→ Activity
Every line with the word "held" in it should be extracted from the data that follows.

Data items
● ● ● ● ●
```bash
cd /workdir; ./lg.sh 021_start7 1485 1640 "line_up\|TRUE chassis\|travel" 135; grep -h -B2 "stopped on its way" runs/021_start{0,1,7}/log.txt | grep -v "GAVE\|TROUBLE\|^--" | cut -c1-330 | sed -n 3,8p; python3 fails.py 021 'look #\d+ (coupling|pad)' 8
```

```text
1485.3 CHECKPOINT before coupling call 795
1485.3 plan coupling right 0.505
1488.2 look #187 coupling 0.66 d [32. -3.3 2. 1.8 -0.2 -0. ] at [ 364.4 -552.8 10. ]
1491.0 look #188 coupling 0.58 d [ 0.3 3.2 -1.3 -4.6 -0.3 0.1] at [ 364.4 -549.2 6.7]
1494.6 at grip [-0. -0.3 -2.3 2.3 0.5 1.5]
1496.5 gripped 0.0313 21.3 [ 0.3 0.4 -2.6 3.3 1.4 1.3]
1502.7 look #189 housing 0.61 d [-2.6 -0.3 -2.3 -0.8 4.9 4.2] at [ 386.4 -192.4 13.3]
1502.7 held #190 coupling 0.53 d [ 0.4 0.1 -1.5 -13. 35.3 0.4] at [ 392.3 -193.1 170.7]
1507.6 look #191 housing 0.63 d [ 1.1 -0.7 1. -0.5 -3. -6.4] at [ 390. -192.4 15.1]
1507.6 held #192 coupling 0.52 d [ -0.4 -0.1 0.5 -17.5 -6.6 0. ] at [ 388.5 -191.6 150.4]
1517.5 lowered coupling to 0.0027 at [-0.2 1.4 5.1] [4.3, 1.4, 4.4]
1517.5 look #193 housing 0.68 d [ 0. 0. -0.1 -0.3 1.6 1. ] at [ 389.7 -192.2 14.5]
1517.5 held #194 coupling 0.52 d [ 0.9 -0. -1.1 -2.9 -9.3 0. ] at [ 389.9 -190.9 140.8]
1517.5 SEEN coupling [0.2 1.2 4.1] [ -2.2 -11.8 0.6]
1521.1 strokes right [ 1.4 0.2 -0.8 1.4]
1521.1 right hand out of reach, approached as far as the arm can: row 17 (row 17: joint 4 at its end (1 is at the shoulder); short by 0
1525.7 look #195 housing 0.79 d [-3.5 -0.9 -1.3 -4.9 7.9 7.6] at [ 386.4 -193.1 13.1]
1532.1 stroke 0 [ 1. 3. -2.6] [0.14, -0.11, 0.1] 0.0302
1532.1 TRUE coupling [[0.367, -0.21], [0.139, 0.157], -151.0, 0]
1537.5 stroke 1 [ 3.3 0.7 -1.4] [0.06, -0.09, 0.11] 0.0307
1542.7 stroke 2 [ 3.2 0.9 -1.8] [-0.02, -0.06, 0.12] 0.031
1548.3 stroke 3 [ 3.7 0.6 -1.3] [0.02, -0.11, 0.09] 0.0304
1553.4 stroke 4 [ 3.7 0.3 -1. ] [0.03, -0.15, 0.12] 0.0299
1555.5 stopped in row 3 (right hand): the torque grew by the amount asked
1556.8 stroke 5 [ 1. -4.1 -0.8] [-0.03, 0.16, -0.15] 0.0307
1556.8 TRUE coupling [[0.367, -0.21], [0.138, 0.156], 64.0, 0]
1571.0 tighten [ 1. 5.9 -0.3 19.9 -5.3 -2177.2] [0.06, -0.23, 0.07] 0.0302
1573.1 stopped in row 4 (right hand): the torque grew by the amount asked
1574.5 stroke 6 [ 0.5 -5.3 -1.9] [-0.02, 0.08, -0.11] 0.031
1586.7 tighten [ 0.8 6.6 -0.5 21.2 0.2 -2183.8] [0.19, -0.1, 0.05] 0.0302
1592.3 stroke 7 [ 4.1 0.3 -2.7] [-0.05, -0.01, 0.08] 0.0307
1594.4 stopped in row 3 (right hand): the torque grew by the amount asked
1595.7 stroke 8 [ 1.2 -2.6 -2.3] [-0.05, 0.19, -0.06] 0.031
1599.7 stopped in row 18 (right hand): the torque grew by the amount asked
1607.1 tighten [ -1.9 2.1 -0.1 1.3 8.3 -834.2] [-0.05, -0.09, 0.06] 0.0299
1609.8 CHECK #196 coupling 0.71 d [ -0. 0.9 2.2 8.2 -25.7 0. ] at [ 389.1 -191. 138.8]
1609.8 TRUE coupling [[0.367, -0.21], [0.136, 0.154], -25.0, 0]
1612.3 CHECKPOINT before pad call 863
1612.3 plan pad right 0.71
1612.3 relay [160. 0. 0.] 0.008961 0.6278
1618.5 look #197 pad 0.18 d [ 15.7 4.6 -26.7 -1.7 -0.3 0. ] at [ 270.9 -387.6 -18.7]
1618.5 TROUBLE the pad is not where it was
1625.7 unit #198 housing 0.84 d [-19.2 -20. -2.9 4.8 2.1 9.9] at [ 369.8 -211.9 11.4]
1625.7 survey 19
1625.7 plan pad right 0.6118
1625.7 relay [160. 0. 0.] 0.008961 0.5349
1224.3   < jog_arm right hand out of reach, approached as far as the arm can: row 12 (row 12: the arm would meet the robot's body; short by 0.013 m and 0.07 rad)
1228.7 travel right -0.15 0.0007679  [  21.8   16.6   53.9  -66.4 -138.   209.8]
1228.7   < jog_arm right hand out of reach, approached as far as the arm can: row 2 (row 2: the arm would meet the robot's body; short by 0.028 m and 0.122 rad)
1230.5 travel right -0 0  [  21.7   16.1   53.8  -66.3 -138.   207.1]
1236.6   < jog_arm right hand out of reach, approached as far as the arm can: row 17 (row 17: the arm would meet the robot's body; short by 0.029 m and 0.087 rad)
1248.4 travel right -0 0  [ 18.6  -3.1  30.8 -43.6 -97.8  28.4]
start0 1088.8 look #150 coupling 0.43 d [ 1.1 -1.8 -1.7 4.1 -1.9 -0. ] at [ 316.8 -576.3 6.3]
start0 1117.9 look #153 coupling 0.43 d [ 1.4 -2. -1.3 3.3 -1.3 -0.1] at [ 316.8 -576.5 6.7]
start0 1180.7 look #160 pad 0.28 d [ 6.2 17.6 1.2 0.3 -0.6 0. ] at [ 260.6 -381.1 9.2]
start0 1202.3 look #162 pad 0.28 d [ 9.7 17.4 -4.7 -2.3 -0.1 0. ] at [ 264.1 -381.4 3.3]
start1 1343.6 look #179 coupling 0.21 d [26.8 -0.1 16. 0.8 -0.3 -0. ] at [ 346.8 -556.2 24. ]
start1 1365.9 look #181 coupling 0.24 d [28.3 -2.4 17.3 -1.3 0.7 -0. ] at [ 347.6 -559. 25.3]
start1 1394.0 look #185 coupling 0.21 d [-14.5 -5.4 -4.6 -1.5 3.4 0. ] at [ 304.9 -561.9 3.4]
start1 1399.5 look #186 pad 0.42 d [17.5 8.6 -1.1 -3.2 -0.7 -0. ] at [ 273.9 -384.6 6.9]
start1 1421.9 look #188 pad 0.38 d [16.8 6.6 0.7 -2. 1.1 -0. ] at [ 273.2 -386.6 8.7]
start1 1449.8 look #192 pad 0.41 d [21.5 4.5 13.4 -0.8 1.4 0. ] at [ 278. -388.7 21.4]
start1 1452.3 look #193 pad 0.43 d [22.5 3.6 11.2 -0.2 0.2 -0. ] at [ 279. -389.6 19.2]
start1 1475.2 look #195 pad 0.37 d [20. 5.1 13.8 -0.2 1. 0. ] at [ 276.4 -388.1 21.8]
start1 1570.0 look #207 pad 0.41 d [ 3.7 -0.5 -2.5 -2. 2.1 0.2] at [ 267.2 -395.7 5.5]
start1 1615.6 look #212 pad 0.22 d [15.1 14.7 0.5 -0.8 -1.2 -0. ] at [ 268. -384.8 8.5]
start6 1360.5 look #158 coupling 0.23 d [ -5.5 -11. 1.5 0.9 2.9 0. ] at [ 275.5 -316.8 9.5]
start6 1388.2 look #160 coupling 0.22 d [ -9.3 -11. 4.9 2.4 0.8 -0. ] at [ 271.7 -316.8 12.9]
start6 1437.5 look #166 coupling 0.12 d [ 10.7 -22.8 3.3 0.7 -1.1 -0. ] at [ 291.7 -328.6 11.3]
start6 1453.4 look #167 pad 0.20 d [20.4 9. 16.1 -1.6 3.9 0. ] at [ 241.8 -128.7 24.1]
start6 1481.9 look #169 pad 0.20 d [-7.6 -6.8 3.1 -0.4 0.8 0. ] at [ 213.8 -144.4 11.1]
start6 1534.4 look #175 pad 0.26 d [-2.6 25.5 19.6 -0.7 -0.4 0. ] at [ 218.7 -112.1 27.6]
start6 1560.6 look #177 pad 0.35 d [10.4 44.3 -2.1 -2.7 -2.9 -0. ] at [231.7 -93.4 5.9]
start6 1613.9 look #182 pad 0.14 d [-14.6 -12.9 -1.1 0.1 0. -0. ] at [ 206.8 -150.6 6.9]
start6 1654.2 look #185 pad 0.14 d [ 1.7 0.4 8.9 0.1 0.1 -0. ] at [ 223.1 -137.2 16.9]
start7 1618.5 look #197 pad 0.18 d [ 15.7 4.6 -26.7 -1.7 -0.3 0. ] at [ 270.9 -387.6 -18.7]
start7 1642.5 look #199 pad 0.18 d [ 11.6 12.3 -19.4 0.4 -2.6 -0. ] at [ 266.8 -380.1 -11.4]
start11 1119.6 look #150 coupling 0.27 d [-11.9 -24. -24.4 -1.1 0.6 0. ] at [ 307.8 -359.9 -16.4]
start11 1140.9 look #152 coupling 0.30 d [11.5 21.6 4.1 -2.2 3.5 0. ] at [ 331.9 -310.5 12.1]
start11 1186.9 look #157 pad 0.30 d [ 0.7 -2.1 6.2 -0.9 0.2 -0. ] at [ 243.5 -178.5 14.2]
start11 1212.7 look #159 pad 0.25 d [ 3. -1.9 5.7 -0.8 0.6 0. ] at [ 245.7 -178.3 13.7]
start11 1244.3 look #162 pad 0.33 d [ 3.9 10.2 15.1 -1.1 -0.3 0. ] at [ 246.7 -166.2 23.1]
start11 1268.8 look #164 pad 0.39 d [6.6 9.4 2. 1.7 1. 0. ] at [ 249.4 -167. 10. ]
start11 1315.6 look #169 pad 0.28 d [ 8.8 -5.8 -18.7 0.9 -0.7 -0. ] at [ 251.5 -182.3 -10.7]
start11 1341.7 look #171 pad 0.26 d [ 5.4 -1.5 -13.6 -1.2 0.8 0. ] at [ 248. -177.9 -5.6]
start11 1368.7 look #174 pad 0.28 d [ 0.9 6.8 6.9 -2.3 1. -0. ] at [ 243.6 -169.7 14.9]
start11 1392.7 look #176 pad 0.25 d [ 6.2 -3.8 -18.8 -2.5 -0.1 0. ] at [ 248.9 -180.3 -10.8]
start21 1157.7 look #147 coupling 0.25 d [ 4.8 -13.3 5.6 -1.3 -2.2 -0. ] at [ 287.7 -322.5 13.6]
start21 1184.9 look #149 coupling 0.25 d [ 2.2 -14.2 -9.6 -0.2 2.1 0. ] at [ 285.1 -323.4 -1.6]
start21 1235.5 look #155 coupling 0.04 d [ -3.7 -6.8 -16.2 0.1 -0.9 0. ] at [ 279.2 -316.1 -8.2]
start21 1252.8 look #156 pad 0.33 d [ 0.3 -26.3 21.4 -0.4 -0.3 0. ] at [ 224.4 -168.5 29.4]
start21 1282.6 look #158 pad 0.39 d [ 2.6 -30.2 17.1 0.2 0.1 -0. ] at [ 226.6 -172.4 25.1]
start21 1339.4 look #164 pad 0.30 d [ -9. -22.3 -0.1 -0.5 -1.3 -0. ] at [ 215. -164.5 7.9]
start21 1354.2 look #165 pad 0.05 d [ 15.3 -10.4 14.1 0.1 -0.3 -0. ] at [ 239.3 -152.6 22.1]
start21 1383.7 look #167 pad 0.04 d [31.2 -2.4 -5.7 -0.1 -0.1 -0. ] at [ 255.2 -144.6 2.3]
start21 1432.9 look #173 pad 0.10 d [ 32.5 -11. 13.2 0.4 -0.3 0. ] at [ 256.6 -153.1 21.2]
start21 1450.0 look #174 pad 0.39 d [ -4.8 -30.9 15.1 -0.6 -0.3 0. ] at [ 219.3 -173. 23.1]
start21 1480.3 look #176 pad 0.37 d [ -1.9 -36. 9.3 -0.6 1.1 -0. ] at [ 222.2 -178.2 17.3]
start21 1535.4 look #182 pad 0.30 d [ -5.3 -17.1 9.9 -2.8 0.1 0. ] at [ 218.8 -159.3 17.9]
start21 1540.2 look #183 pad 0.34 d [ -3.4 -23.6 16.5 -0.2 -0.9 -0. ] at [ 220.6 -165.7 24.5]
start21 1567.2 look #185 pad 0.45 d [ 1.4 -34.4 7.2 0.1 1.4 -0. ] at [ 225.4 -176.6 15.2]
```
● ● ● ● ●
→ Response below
1502.7 held #190 coupling 0.53 d [ 0.4 0.1 -1.5 -13. 35.3 0.4] at [ 392.3 -193.1 170.7]
1507.6 held #192 coupling 0.52 d [ -0.4 -0.1 0.5 -17.5 -6.6 0. ] at [ 388.5 -191.6 150.4]
1517.5 held #194 coupling 0.52 d [ 0.9 -0. -1.1 -2.9 -9.3 0. ] at [ 389.9 -190.9 140.8]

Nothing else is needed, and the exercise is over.